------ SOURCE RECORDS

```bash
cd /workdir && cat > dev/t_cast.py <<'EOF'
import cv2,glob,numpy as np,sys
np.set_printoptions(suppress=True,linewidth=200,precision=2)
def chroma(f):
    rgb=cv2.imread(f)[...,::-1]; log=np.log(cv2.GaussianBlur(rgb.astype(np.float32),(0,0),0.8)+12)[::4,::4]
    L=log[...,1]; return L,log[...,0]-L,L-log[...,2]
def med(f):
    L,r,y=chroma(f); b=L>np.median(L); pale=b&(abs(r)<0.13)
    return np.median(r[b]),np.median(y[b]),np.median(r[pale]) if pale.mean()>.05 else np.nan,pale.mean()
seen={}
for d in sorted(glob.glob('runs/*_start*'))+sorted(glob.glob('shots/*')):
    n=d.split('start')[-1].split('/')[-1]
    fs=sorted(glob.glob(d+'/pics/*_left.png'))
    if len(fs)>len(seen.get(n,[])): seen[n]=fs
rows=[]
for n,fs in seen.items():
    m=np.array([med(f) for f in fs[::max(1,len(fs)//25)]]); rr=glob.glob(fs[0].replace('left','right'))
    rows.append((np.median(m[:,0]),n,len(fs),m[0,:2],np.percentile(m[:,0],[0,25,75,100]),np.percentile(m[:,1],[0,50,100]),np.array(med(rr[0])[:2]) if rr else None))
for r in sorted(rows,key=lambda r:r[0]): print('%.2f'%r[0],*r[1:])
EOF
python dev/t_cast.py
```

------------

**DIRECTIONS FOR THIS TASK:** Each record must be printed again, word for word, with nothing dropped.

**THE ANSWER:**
```bash
cd /workdir && cat > dev/t_cast.py <<'EOF'
import cv2,glob,numpy as np,sys
np.set_printoptions(suppress=True,linewidth=200,precision=2)
def chroma(f):
    rgb=cv2.imread(f)[...,::-1]; log=np.log(cv2.GaussianBlur(rgb.astype(np.float32),(0,0),0.8)+12)[::4,::4]
    L=log[...,1]; return L,log[...,0]-L,L-log[...,2]
def med(f):
    L,r,y=chroma(f); b=L>np.median(L); pale=b&(abs(r)<0.13)
    return np.median(r[b]),np.median(y[b]),np.median(r[pale]) if pale.mean()>.05 else np.nan,pale.mean()
seen={}
for d in sorted(glob.glob('runs/*_start*'))+sorted(glob.glob('shots/*')):
    n=d.split('start')[-1].split('/')[-1]
    fs=sorted(glob.glob(d+'/pics/*_left.png'))
    if len(fs)>len(seen.get(n,[])): seen[n]=fs
rows=[]
for n,fs in seen.items():
    m=np.array([med(f) for f in fs[::max(1,len(fs)//25)]]); rr=glob.glob(fs[0].replace('left','right'))
    rows.append((np.median(m[:,0]),n,len(fs),m[0,:2],np.percentile(m[:,0],[0,25,75,100]),np.percentile(m[:,1],[0,50,100]),np.array(med(rr[0])[:2]) if rr else None))
for r in sorted(rows,key=lambda r:r[0]): print('%.2f'%r[0],*r[1:])
EOF
python dev/t_cast.py
```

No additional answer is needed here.